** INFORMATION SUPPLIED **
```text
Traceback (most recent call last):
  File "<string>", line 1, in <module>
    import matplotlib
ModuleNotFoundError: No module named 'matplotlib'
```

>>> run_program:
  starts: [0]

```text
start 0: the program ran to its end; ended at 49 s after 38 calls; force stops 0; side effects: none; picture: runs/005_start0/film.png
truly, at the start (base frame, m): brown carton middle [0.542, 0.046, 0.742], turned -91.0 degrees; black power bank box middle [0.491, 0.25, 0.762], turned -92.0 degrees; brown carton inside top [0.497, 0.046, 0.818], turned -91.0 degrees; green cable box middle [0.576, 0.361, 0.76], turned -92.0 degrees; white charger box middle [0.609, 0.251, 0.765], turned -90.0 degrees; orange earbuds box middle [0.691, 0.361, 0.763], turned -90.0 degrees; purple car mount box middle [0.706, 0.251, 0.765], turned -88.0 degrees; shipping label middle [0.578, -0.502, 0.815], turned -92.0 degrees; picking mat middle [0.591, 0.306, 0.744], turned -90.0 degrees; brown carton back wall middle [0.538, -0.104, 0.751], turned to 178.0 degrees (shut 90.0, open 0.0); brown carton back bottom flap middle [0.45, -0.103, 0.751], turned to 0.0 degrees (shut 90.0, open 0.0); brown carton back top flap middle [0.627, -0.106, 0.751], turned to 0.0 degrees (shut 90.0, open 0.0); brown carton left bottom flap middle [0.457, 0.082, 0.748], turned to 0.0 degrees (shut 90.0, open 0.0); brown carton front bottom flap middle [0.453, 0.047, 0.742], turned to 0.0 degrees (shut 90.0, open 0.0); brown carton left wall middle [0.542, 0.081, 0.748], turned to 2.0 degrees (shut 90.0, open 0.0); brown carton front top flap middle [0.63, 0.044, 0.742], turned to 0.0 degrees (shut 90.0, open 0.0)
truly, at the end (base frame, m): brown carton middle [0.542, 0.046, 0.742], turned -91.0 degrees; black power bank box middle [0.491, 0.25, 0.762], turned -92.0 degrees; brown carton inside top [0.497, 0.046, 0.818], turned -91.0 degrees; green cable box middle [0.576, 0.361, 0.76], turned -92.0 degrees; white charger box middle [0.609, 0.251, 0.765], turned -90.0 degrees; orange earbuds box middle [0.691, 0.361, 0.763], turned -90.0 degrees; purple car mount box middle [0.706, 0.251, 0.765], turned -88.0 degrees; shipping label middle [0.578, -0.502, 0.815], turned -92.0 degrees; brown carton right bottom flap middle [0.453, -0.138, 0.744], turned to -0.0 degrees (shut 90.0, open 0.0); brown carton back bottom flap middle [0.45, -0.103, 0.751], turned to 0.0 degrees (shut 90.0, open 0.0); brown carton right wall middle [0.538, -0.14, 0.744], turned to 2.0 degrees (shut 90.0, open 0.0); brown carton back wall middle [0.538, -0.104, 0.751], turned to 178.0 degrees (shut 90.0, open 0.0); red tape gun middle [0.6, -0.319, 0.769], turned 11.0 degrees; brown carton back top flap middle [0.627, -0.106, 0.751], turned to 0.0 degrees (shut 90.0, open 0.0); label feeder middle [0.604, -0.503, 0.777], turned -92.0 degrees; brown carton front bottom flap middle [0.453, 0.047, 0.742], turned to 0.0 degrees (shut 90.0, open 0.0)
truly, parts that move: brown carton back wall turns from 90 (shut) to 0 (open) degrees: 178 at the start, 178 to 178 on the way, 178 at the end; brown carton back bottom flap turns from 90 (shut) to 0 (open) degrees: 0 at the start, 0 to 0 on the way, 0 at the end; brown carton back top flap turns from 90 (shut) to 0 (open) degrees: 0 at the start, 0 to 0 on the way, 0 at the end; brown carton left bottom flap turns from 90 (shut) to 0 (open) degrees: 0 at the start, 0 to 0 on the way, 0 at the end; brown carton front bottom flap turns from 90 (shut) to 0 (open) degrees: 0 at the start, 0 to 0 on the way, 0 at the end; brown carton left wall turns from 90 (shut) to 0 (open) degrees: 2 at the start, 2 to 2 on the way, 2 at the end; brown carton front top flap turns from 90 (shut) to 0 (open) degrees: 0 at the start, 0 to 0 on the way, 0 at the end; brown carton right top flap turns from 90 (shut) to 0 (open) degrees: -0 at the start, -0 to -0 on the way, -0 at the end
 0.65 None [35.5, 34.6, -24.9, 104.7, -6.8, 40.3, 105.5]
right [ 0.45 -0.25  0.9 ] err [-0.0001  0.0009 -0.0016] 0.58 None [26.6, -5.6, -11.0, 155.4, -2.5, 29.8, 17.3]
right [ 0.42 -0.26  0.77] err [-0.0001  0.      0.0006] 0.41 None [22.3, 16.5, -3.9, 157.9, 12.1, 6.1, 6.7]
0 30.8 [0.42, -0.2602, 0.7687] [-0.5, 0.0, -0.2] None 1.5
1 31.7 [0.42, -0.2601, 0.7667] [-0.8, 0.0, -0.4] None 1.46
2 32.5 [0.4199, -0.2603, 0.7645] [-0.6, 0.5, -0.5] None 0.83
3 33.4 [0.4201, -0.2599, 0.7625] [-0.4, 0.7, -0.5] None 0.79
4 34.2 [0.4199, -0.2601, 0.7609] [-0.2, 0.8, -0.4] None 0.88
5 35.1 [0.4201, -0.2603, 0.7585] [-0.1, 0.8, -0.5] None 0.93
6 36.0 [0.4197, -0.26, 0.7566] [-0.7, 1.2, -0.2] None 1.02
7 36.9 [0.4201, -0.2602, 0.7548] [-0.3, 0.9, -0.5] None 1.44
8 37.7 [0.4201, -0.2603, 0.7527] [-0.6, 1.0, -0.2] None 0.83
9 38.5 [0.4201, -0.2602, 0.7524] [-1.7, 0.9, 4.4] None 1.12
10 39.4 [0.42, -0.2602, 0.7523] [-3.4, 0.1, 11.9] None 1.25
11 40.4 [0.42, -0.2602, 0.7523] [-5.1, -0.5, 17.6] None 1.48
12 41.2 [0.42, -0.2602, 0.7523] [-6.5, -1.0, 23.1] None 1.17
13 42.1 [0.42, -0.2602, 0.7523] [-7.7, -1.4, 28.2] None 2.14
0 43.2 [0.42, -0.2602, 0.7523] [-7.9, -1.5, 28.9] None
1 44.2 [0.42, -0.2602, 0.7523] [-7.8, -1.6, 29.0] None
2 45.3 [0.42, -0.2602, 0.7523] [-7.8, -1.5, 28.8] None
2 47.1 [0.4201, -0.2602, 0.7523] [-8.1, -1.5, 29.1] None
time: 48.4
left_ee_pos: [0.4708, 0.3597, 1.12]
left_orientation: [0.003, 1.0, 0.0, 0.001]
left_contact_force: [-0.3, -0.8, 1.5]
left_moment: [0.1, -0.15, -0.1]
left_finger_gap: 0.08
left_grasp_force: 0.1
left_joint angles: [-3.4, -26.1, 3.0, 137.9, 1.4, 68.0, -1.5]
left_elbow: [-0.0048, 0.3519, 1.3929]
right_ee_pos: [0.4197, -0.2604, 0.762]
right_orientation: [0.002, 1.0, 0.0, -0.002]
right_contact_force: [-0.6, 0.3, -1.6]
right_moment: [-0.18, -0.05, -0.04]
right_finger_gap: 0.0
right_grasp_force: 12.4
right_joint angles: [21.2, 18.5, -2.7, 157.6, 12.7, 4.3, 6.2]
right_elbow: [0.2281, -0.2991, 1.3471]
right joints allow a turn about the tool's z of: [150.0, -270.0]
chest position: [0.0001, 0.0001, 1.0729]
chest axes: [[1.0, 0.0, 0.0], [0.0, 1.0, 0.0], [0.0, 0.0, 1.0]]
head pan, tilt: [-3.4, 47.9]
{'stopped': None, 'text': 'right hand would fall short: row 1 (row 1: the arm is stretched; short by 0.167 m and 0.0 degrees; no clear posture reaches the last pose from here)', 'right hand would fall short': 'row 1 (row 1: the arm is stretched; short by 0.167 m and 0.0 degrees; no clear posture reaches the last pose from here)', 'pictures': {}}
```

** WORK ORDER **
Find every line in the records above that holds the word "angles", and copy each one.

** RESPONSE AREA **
left_joint angles: [-3.4, -26.1, 3.0, 137.9, 1.4, 68.0, -1.5]
right_joint angles: [21.2, 18.5, -2.7, 157.6, 12.7, 4.3, 6.2]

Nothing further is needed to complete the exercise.